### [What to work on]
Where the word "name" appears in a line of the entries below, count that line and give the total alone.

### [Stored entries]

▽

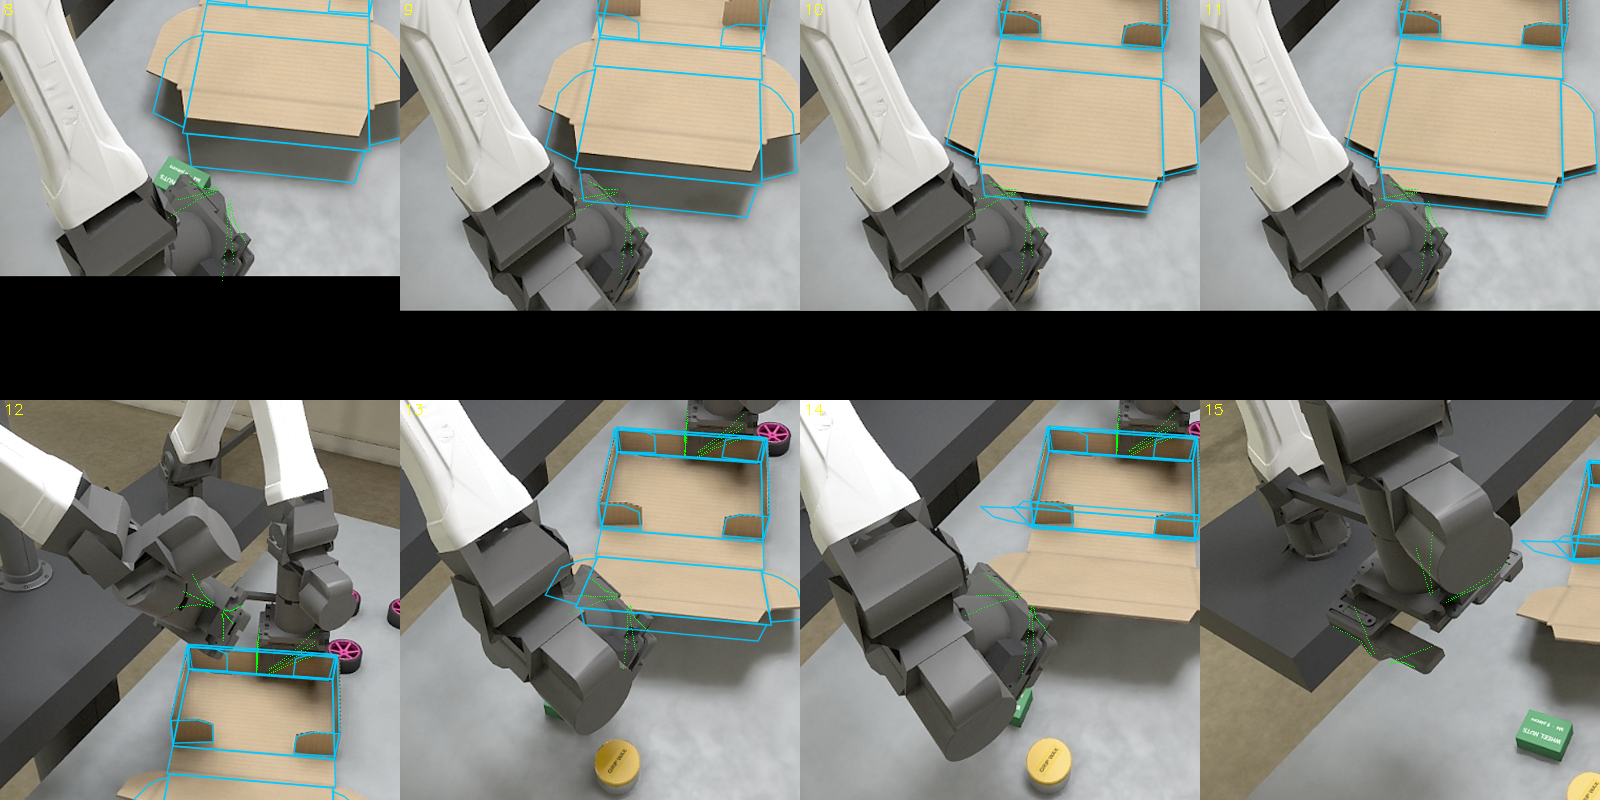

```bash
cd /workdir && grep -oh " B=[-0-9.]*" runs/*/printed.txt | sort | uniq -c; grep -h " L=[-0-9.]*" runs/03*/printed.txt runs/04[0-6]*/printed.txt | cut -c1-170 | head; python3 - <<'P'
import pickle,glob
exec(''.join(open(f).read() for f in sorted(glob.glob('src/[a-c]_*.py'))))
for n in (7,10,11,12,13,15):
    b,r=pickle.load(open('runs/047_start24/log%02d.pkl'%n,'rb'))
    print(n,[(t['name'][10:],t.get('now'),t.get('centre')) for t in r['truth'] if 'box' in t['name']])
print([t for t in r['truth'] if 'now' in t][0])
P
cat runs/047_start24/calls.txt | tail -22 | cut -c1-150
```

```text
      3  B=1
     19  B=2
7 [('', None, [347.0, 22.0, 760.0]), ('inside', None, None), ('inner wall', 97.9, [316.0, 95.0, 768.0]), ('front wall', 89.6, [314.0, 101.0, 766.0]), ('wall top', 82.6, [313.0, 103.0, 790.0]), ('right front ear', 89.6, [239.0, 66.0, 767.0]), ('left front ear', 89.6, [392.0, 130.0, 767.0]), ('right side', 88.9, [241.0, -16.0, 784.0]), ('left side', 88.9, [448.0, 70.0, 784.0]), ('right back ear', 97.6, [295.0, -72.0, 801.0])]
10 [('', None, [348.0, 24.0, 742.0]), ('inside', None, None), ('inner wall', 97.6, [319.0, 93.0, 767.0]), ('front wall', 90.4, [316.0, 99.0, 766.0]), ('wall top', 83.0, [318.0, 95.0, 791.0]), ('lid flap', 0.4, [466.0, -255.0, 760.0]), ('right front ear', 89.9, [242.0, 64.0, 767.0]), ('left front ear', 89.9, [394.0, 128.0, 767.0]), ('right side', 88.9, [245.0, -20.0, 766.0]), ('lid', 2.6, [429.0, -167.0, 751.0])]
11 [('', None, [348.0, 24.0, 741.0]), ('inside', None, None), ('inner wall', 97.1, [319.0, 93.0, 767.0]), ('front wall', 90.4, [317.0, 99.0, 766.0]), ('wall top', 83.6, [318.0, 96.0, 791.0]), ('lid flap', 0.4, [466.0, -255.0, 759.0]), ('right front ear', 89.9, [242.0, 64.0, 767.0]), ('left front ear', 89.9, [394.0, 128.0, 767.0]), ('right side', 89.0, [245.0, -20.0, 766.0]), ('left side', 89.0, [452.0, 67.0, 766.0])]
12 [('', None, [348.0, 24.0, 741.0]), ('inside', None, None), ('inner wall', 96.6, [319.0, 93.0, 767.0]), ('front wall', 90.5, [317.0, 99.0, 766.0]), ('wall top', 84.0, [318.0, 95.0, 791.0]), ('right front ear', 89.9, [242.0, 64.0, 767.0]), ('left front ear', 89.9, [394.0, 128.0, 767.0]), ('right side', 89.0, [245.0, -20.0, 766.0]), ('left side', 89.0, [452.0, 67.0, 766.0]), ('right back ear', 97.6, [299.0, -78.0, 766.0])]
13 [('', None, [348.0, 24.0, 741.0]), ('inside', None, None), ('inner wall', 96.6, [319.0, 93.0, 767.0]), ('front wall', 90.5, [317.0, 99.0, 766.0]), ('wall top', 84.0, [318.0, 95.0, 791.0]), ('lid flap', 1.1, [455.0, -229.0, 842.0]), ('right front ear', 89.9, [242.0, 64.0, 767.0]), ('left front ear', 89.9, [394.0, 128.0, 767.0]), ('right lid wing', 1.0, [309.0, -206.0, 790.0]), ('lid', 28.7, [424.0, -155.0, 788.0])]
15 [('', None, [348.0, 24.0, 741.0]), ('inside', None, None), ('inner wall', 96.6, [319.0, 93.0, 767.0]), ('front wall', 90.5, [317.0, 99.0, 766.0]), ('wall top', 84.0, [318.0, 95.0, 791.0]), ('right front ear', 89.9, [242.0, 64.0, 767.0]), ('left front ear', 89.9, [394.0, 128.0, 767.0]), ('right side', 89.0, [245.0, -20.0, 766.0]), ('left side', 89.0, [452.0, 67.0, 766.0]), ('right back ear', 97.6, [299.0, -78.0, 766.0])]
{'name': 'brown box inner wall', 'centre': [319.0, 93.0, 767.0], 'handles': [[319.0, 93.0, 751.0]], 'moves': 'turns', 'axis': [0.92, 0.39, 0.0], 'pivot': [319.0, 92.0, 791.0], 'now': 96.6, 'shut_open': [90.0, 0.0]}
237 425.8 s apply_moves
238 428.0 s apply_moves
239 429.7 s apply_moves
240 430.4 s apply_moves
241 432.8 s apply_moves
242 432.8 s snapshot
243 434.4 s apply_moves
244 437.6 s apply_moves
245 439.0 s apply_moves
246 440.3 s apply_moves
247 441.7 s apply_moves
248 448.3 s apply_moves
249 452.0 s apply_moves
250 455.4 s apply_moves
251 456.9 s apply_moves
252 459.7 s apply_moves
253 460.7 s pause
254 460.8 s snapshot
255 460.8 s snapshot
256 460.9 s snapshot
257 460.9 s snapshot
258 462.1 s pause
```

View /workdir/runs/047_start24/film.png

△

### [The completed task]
2